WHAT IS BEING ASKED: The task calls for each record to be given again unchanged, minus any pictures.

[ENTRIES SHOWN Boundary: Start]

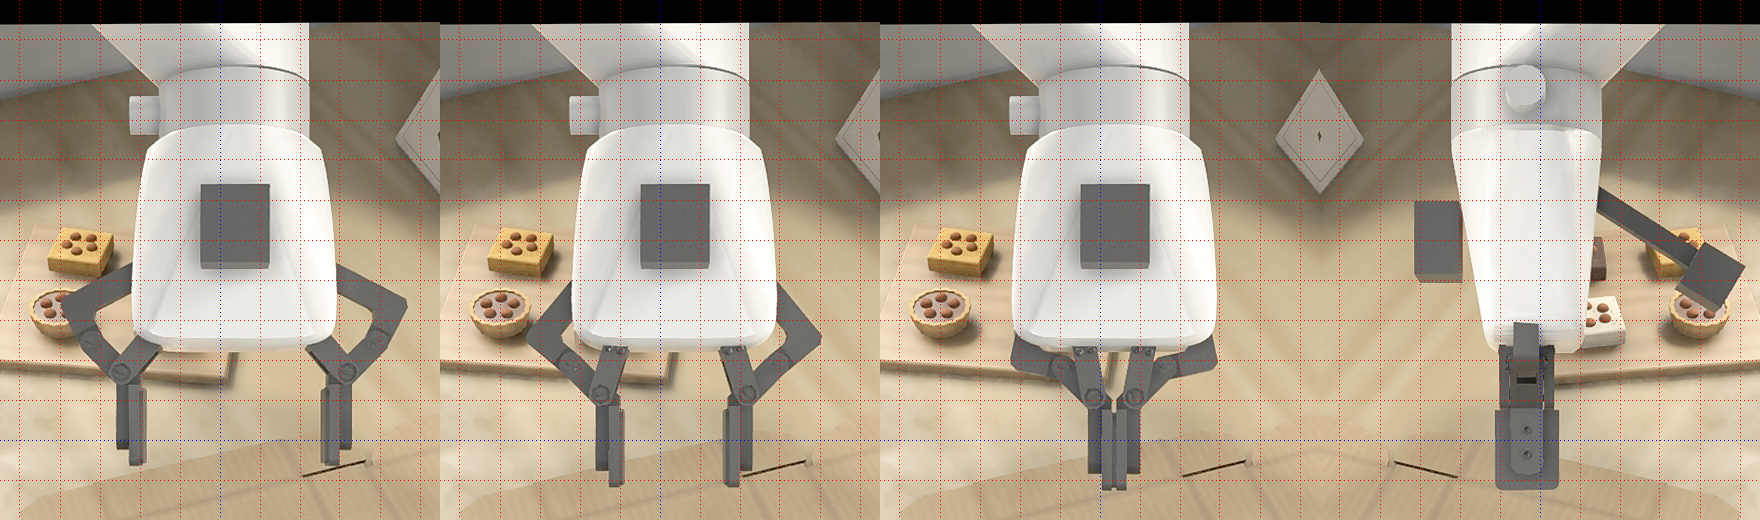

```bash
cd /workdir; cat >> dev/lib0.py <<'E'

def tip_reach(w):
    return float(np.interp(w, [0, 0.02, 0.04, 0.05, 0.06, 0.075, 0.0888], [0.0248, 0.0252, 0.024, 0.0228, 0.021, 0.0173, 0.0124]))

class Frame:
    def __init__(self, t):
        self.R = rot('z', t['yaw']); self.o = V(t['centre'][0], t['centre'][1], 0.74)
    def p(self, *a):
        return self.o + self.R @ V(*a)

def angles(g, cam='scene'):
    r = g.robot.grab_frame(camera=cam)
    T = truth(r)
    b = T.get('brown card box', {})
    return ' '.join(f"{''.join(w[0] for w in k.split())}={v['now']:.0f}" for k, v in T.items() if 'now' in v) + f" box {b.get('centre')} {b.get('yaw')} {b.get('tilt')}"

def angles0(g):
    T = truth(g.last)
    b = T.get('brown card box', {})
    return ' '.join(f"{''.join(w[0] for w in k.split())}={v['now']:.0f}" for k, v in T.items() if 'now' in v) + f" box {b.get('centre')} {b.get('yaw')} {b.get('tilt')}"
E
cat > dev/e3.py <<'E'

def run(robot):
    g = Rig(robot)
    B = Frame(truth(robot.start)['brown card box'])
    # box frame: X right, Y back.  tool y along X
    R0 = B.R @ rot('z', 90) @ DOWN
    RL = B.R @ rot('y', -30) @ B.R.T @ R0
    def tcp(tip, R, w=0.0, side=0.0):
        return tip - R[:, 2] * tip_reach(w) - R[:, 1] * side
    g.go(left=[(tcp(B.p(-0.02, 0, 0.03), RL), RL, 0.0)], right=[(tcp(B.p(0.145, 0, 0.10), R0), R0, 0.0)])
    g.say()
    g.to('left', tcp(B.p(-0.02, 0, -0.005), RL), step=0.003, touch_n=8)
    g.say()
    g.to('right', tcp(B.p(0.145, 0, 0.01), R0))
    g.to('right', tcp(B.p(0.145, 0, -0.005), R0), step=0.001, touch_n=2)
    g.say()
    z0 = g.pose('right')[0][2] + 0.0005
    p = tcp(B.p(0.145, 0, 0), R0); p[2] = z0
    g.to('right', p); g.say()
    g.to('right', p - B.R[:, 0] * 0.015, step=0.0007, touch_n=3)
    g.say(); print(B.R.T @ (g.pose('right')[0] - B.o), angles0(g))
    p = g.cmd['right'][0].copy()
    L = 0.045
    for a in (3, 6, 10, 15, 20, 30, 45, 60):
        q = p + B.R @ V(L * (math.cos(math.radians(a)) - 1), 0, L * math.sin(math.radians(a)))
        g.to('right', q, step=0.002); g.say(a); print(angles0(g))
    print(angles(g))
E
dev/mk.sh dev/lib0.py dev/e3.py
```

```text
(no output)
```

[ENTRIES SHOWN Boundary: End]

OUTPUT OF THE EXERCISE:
```bash
cd /workdir; cat >> dev/lib0.py <<'E'

def tip_reach(w):
    return float(np.interp(w, [0, 0.02, 0.04, 0.05, 0.06, 0.075, 0.0888], [0.0248, 0.0252, 0.024, 0.0228, 0.021, 0.0173, 0.0124]))

class Frame:
    def __init__(self, t):
        self.R = rot('z', t['yaw']); self.o = V(t['centre'][0], t['centre'][1], 0.74)
    def p(self, *a):
        return self.o + self.R @ V(*a)

def angles(g, cam='scene'):
    r = g.robot.grab_frame(camera=cam)
    T = truth(r)
    b = T.get('brown card box', {})
    return ' '.join(f"{''.join(w[0] for w in k.split())}={v['now']:.0f}" for k, v in T.items() if 'now' in v) + f" box {b.get('centre')} {b.get('yaw')} {b.get('tilt')}"

def angles0(g):
    T = truth(g.last)
    b = T.get('brown card box', {})
    return ' '.join(f"{''.join(w[0] for w in k.split())}={v['now']:.0f}" for k, v in T.items() if 'now' in v) + f" box {b.get('centre')} {b.get('yaw')} {b.get('tilt')}"
E
cat > dev/e3.py <<'E'

def run(robot):
    g = Rig(robot)
    B = Frame(truth(robot.start)['brown card box'])
    # box frame: X right, Y back.  tool y along X
    R0 = B.R @ rot('z', 90) @ DOWN
    RL = B.R @ rot('y', -30) @ B.R.T @ R0
    def tcp(tip, R, w=0.0, side=0.0):
        return tip - R[:, 2] * tip_reach(w) - R[:, 1] * side
    g.go(left=[(tcp(B.p(-0.02, 0, 0.03), RL), RL, 0.0)], right=[(tcp(B.p(0.145, 0, 0.10), R0), R0, 0.0)])
    g.say()
    g.to('left', tcp(B.p(-0.02, 0, -0.005), RL), step=0.003, touch_n=8)
    g.say()
    g.to('right', tcp(B.p(0.145, 0, 0.01), R0))
    g.to('right', tcp(B.p(0.145, 0, -0.005), R0), step=0.001, touch_n=2)
    g.say()
    z0 = g.pose('right')[0][2] + 0.0005
    p = tcp(B.p(0.145, 0, 0), R0); p[2] = z0
    g.to('right', p); g.say()
    g.to('right', p - B.R[:, 0] * 0.015, step=0.0007, touch_n=3)
    g.say(); print(B.R.T @ (g.pose('right')[0] - B.o), angles0(g))
    p = g.cmd['right'][0].copy()
    L = 0.045
    for a in (3, 6, 10, 15, 20, 30, 45, 60):
        q = p + B.R @ V(L * (math.cos(math.radians(a)) - 1), 0, L * math.sin(math.radians(a)))
        g.to('right', q, step=0.002); g.say(a); print(angles0(g))
    print(angles(g))
E
dev/mk.sh dev/lib0.py dev/e3.py
```

```text
(no output)
```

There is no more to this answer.